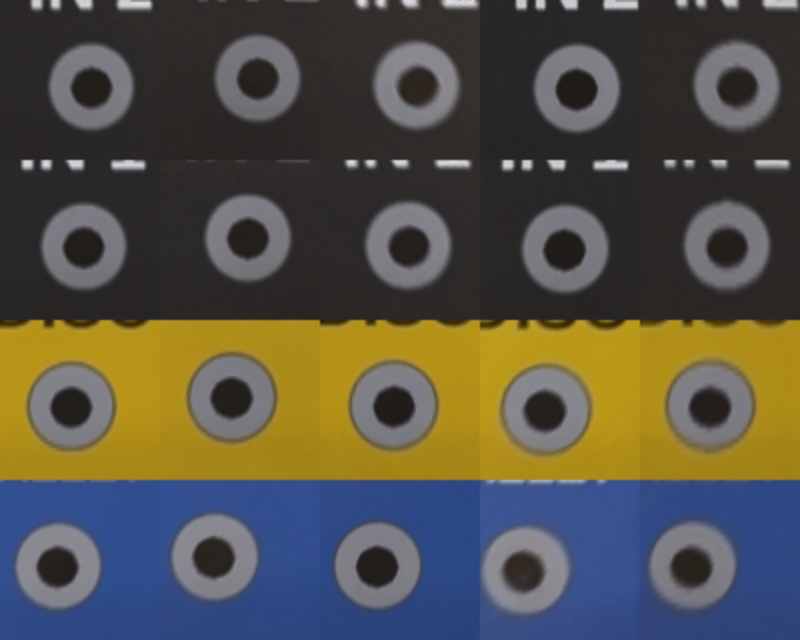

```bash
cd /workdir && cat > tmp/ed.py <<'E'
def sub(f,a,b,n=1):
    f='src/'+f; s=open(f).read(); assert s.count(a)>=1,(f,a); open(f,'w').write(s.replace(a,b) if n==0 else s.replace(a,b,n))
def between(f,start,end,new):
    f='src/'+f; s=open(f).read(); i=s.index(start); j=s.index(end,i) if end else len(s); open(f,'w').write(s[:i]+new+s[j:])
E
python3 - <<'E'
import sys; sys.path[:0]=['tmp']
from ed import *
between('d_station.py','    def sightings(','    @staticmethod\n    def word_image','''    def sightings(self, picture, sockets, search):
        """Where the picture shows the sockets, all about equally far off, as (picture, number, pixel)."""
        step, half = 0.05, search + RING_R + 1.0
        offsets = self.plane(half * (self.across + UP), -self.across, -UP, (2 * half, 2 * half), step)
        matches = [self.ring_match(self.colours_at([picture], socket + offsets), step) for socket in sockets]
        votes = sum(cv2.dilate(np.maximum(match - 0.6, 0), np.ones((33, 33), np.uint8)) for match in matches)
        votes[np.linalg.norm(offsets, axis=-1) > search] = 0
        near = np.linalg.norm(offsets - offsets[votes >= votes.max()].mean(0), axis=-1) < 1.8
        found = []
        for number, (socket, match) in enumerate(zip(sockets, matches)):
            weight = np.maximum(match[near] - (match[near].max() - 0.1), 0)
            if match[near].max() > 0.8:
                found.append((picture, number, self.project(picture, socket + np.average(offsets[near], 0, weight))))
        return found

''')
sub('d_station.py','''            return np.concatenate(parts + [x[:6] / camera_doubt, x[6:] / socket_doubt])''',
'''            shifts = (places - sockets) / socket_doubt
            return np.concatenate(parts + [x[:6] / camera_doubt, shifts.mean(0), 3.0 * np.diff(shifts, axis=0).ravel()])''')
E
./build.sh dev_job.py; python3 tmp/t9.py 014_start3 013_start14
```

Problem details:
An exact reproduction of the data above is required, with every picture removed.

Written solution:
```bash
cd /workdir && cat > tmp/ed.py <<'E'
def sub(f,a,b,n=1):
    f='src/'+f; s=open(f).read(); assert s.count(a)>=1,(f,a); open(f,'w').write(s.replace(a,b) if n==0 else s.replace(a,b,n))
def between(f,start,end,new):
    f='src/'+f; s=open(f).read(); i=s.index(start); j=s.index(end,i) if end else len(s); open(f,'w').write(s[:i]+new+s[j:])
E
python3 - <<'E'
import sys; sys.path[:0]=['tmp']
from ed import *
between('d_station.py','    def sightings(','    @staticmethod\n    def word_image','''    def sightings(self, picture, sockets, search):
        """Where the picture shows the sockets, all about equally far off, as (picture, number, pixel)."""
        step, half = 0.05, search + RING_R + 1.0
        offsets = self.plane(half * (self.across + UP), -self.across, -UP, (2 * half, 2 * half), step)
        matches = [self.ring_match(self.colours_at([picture], socket + offsets), step) for socket in sockets]
        votes = sum(cv2.dilate(np.maximum(match - 0.6, 0), np.ones((33, 33), np.uint8)) for match in matches)
        votes[np.linalg.norm(offsets, axis=-1) > search] = 0
        near = np.linalg.norm(offsets - offsets[votes >= votes.max()].mean(0), axis=-1) < 1.8
        found = []
        for number, (socket, match) in enumerate(zip(sockets, matches)):
            weight = np.maximum(match[near] - (match[near].max() - 0.1), 0)
            if match[near].max() > 0.8:
                found.append((picture, number, self.project(picture, socket + np.average(offsets[near], 0, weight))))
        return found

''')
sub('d_station.py','''            return np.concatenate(parts + [x[:6] / camera_doubt, x[6:] / socket_doubt])''',
'''            shifts = (places - sockets) / socket_doubt
            return np.concatenate(parts + [x[:6] / camera_doubt, shifts.mean(0), 3.0 * np.diff(shifts, axis=0).ravel()])''')
E
./build.sh dev_job.py; python3 tmp/t9.py 014_start3 013_start14
```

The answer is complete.